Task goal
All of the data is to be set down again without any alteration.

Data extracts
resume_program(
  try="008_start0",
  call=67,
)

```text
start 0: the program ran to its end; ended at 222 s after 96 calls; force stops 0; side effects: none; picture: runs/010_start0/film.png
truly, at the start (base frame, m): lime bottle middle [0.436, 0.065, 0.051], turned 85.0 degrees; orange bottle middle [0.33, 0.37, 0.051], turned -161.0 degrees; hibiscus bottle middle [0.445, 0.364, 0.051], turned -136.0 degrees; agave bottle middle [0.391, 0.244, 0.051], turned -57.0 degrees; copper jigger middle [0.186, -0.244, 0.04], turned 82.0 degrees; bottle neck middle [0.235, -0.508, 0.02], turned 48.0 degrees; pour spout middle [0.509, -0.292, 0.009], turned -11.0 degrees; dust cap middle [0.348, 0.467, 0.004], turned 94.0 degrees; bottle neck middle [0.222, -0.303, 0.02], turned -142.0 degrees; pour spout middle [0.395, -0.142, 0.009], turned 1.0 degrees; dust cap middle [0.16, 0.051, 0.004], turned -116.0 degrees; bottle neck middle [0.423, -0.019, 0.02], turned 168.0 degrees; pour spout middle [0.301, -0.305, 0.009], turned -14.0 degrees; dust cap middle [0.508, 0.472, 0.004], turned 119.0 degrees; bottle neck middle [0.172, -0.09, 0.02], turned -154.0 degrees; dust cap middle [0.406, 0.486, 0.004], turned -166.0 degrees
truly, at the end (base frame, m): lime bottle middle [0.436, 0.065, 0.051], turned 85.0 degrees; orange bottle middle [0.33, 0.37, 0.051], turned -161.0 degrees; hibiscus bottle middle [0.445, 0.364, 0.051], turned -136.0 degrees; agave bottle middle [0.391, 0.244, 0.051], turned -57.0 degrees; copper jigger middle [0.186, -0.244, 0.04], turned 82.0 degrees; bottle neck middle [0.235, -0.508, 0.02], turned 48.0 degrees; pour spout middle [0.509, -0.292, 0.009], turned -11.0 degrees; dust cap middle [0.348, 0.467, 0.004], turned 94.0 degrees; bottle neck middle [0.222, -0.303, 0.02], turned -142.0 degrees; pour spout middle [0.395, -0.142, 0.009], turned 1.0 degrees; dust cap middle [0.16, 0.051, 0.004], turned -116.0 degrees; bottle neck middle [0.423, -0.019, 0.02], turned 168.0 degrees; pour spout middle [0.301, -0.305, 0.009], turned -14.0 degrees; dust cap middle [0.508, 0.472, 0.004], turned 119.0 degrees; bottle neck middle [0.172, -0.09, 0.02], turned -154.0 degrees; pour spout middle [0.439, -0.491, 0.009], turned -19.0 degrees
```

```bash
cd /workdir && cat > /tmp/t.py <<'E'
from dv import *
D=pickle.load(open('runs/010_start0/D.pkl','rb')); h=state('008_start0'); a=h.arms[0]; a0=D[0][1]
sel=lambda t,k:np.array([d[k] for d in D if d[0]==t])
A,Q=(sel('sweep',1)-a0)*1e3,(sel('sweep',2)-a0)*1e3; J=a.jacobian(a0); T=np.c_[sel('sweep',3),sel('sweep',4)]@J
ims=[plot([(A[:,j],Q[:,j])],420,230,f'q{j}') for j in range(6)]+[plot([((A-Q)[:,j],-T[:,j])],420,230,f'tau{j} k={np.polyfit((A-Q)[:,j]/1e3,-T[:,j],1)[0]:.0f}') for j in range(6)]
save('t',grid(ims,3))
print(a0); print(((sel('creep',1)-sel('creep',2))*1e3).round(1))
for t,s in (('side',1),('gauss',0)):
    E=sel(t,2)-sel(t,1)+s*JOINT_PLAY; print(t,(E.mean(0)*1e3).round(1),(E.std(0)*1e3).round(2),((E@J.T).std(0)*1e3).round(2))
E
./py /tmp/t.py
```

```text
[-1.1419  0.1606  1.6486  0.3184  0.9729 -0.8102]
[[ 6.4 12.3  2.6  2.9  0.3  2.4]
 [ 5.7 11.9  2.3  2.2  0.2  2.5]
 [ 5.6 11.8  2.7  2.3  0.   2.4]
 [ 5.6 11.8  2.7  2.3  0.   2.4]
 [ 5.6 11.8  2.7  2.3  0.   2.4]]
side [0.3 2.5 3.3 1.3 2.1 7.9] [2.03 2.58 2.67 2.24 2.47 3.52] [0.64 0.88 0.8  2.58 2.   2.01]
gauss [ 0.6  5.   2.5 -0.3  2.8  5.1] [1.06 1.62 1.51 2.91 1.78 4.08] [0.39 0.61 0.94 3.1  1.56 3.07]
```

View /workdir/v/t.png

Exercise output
resume_program(
  try="008_start0",
  call=67,
)

```text
start 0: the program ran to its end; ended at 222 s after 96 calls; force stops 0; side effects: none; picture: runs/010_start0/film.png
truly, at the start (base frame, m): lime bottle middle [0.436, 0.065, 0.051], turned 85.0 degrees; orange bottle middle [0.33, 0.37, 0.051], turned -161.0 degrees; hibiscus bottle middle [0.445, 0.364, 0.051], turned -136.0 degrees; agave bottle middle [0.391, 0.244, 0.051], turned -57.0 degrees; copper jigger middle [0.186, -0.244, 0.04], turned 82.0 degrees; bottle neck middle [0.235, -0.508, 0.02], turned 48.0 degrees; pour spout middle [0.509, -0.292, 0.009], turned -11.0 degrees; dust cap middle [0.348, 0.467, 0.004], turned 94.0 degrees; bottle neck middle [0.222, -0.303, 0.02], turned -142.0 degrees; pour spout middle [0.395, -0.142, 0.009], turned 1.0 degrees; dust cap middle [0.16, 0.051, 0.004], turned -116.0 degrees; bottle neck middle [0.423, -0.019, 0.02], turned 168.0 degrees; pour spout middle [0.301, -0.305, 0.009], turned -14.0 degrees; dust cap middle [0.508, 0.472, 0.004], turned 119.0 degrees; bottle neck middle [0.172, -0.09, 0.02], turned -154.0 degrees; dust cap middle [0.406, 0.486, 0.004], turned -166.0 degrees
truly, at the end (base frame, m): lime bottle middle [0.436, 0.065, 0.051], turned 85.0 degrees; orange bottle middle [0.33, 0.37, 0.051], turned -161.0 degrees; hibiscus bottle middle [0.445, 0.364, 0.051], turned -136.0 degrees; agave bottle middle [0.391, 0.244, 0.051], turned -57.0 degrees; copper jigger middle [0.186, -0.244, 0.04], turned 82.0 degrees; bottle neck middle [0.235, -0.508, 0.02], turned 48.0 degrees; pour spout middle [0.509, -0.292, 0.009], turned -11.0 degrees; dust cap middle [0.348, 0.467, 0.004], turned 94.0 degrees; bottle neck middle [0.222, -0.303, 0.02], turned -142.0 degrees; pour spout middle [0.395, -0.142, 0.009], turned 1.0 degrees; dust cap middle [0.16, 0.051, 0.004], turned -116.0 degrees; bottle neck middle [0.423, -0.019, 0.02], turned 168.0 degrees; pour spout middle [0.301, -0.305, 0.009], turned -14.0 degrees; dust cap middle [0.508, 0.472, 0.004], turned 119.0 degrees; bottle neck middle [0.172, -0.09, 0.02], turned -154.0 degrees; pour spout middle [0.439, -0.491, 0.009], turned -19.0 degrees
```

```bash
cd /workdir && cat > /tmp/t.py <<'E'
from dv import *
D=pickle.load(open('runs/010_start0/D.pkl','rb')); h=state('008_start0'); a=h.arms[0]; a0=D[0][1]
sel=lambda t,k:np.array([d[k] for d in D if d[0]==t])
A,Q=(sel('sweep',1)-a0)*1e3,(sel('sweep',2)-a0)*1e3; J=a.jacobian(a0); T=np.c_[sel('sweep',3),sel('sweep',4)]@J
ims=[plot([(A[:,j],Q[:,j])],420,230,f'q{j}') for j in range(6)]+[plot([((A-Q)[:,j],-T[:,j])],420,230,f'tau{j} k={np.polyfit((A-Q)[:,j]/1e3,-T[:,j],1)[0]:.0f}') for j in range(6)]
save('t',grid(ims,3))
print(a0); print(((sel('creep',1)-sel('creep',2))*1e3).round(1))
for t,s in (('side',1),('gauss',0)):
    E=sel(t,2)-sel(t,1)+s*JOINT_PLAY; print(t,(E.mean(0)*1e3).round(1),(E.std(0)*1e3).round(2),((E@J.T).std(0)*1e3).round(2))
E
./py /tmp/t.py
```

```text
[-1.1419  0.1606  1.6486  0.3184  0.9729 -0.8102]
[[ 6.4 12.3  2.6  2.9  0.3  2.4]
 [ 5.7 11.9  2.3  2.2  0.2  2.5]
 [ 5.6 11.8  2.7  2.3  0.   2.4]
 [ 5.6 11.8  2.7  2.3  0.   2.4]
 [ 5.6 11.8  2.7  2.3  0.   2.4]]
side [0.3 2.5 3.3 1.3 2.1 7.9] [2.03 2.58 2.67 2.24 2.47 3.52] [0.64 0.88 0.8  2.58 2.   2.01]
gauss [ 0.6  5.   2.5 -0.3  2.8  5.1] [1.06 1.62 1.51 2.91 1.78 4.08] [0.39 0.61 0.94 3.1  1.56 3.07]
```

View /workdir/v/t.png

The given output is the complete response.